Director since April 1999
 
Mr. Murray’s term of office as a director expires at the Annual Meeting in 2024
Mr. Murray founded Resources Connection, Inc. in June 1996 and served as our Managing Director from inception until April 1999. From April 1999 through May 2008, Mr. Murray served as our Chairman, President and Chief Executive Officer and as one of our directors. On June 1, 2008, Mr. Murray resigned as President and Chief Executive Officer but remained as Executive Chairman of our Board. Mr. Murray reassumed the position of Chief Executive Officer on July 22, 2009. Effective May 28, 2013, Mr. Murray resigned from the position of Chief Executive Officer and continued to serve as the Company’s Chairman of our Board.

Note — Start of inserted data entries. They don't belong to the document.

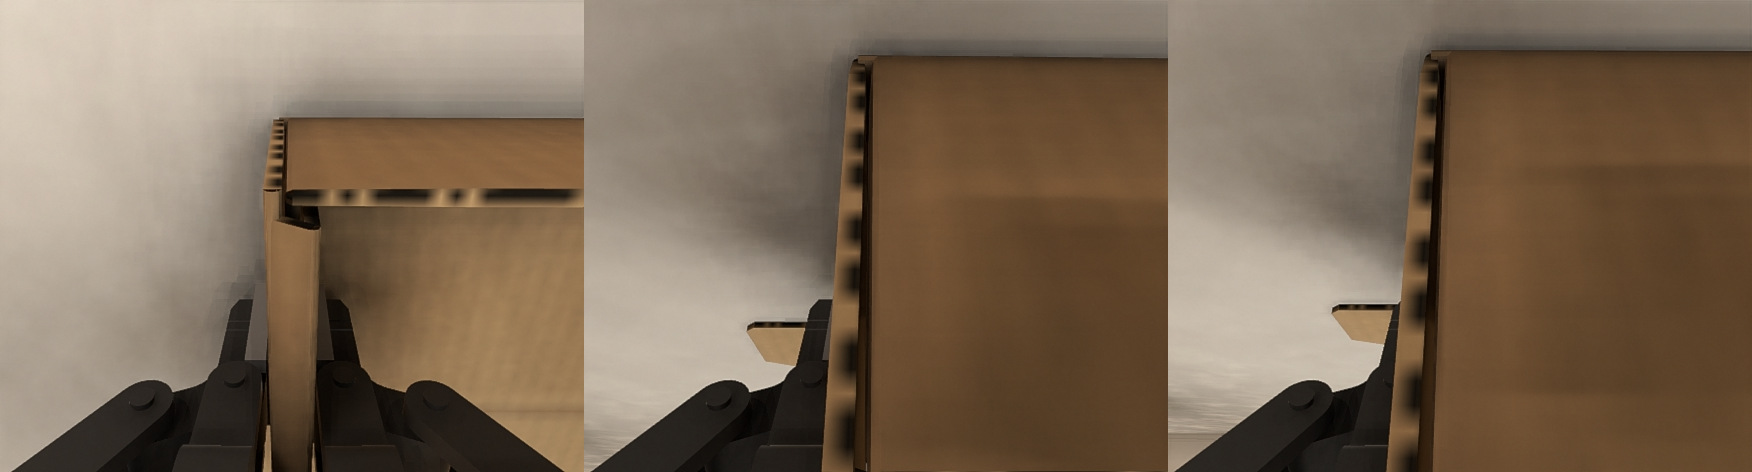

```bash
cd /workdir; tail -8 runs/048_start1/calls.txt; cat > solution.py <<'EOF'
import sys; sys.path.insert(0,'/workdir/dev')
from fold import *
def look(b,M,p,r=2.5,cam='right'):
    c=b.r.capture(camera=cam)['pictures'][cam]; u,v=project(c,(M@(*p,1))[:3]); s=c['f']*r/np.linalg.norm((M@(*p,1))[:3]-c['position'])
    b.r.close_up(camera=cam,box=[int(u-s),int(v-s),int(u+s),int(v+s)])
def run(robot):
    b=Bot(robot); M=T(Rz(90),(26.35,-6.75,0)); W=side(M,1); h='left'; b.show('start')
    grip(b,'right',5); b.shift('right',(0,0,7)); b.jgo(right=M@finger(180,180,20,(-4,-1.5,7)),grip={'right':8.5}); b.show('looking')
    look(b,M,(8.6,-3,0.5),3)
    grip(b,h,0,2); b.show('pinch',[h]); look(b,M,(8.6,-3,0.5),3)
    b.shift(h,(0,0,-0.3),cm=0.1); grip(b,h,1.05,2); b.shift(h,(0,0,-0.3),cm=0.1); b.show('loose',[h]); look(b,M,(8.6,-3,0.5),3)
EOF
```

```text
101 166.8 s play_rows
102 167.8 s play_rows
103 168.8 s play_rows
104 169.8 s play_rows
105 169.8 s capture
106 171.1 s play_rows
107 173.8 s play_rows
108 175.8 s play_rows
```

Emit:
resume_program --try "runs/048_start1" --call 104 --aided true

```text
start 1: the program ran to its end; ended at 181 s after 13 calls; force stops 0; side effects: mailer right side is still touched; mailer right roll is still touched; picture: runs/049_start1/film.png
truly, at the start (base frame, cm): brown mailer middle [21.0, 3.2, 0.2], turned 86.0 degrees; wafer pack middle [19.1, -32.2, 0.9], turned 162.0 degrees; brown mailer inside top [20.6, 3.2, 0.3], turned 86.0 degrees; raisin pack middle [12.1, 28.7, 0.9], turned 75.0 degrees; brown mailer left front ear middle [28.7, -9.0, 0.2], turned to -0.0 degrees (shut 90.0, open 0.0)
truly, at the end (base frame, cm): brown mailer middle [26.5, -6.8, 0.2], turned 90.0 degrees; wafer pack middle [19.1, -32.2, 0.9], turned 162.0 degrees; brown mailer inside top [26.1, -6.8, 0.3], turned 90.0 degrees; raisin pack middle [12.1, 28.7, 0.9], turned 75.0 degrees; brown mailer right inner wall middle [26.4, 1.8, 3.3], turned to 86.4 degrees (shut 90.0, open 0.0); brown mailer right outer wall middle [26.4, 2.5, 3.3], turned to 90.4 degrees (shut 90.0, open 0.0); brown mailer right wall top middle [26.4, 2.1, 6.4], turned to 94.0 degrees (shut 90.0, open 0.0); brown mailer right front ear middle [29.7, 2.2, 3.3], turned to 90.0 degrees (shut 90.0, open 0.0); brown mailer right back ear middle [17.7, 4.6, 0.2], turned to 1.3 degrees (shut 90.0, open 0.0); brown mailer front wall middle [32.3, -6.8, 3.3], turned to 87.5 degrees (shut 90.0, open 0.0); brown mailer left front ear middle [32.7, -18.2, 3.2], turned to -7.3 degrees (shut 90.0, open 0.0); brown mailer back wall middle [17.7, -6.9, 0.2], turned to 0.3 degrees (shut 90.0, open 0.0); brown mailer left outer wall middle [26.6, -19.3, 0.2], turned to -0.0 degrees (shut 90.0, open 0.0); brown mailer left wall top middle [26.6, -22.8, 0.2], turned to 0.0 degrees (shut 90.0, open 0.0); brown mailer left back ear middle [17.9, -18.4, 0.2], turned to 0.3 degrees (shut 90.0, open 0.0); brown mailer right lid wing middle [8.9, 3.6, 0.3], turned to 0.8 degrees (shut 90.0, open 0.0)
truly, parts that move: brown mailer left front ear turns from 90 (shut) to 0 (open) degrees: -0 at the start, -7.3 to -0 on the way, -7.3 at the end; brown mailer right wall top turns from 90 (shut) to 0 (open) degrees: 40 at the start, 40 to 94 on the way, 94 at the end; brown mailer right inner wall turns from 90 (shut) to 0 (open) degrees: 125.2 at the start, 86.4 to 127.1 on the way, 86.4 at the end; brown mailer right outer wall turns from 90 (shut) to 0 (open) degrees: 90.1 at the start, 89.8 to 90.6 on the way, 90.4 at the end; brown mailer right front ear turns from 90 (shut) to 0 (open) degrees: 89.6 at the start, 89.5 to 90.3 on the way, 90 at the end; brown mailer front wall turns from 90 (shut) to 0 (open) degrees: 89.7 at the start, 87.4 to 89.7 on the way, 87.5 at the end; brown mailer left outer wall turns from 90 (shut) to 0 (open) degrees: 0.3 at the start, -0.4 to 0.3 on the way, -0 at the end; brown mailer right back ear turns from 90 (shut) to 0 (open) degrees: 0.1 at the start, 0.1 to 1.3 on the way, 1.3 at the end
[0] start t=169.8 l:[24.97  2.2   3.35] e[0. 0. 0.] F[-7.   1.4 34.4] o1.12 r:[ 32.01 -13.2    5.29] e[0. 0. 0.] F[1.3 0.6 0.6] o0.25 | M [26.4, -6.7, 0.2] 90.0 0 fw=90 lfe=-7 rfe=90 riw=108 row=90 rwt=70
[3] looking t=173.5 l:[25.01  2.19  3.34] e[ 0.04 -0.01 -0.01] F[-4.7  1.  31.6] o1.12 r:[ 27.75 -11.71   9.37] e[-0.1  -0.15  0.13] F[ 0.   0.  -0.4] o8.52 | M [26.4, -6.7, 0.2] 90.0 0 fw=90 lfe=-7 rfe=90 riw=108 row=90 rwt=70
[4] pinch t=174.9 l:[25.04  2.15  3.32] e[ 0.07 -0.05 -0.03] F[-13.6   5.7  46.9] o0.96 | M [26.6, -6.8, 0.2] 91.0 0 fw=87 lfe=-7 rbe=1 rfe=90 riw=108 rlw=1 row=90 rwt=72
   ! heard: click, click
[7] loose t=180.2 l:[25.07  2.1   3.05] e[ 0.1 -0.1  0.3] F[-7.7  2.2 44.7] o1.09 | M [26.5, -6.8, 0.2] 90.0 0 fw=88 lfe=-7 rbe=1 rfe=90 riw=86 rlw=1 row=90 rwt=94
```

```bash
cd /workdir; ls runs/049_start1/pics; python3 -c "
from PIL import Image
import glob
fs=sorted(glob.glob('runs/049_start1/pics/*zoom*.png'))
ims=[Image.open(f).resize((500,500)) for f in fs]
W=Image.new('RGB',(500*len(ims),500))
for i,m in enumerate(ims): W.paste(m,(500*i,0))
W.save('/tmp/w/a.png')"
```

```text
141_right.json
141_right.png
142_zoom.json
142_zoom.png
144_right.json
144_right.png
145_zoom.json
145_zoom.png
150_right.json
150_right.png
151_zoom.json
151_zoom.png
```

Prior to founding the Company, Mr. Murray was Partner in Charge of Accounting and Assurance Services for the Orange County, California office of Deloitte & Touche LLP, a professional services firm, from 1988 to 1996. From 1984 to 1987, Mr. Murray was the Partner in Charge of the Woodland Hills office of Touche Ross & Co., a predecessor firm to Deloitte & Touche LLP, an office he founded in 1984. Mr. Murray currently serves on the board of advisors for the University of Southern California’s Marshall School of Business, Center for Innovation.
  Key experience, qualifications, attributes and skills:
   
  In addition to his career credentials as a partner with Deloitte & Touche LLP, as the Company’s founder, Mr. Murray developed the Company’s business model and vision. Mr. Murray brings to our Board an intimate, first-hand knowledge of the Company’s operations, culture and people.
   
   
Lisa M. Pierozzi 
 
Age 61
 
Director since February 2021

Ms. Pierozzi’s term of office as a director expires at the Annual Meeting in 2024
Ms. Pierozzi formerly served as Executive Vice President, Finance & Administration and Chief Financial Officer of the Motion Picture Association (“MPA”) from 2006 to 2011. Prior to her role at MPA, Ms. Pierozzi was Senior Vice President, Business Planning and Development for Universal Studios’ global theme parks and resorts group from 2001 to 2005. Ms. Pierozzi joined PricewaterhouseCoopers LLP (formerly Price Waterhouse) in 1984 and was a partner from 1997 to 2001, where she had leadership roles in multiple industry transactions and operational reviews, including deal structuring and assessment, due diligence, financing, process improvement, systems and infrastructure overview. Ms. Pierozzi currently sits on the board of directors of the nonprofit Motion Picture & Television Fund (“MPTF”) and is a founding member of the Normandy Institute. Ms. Pierozzi’s experience includes serving as the chairwoman of the Audit Committee as well as a nonvoting member of the Finance and Investment Committees and various other special committees of the MPTF.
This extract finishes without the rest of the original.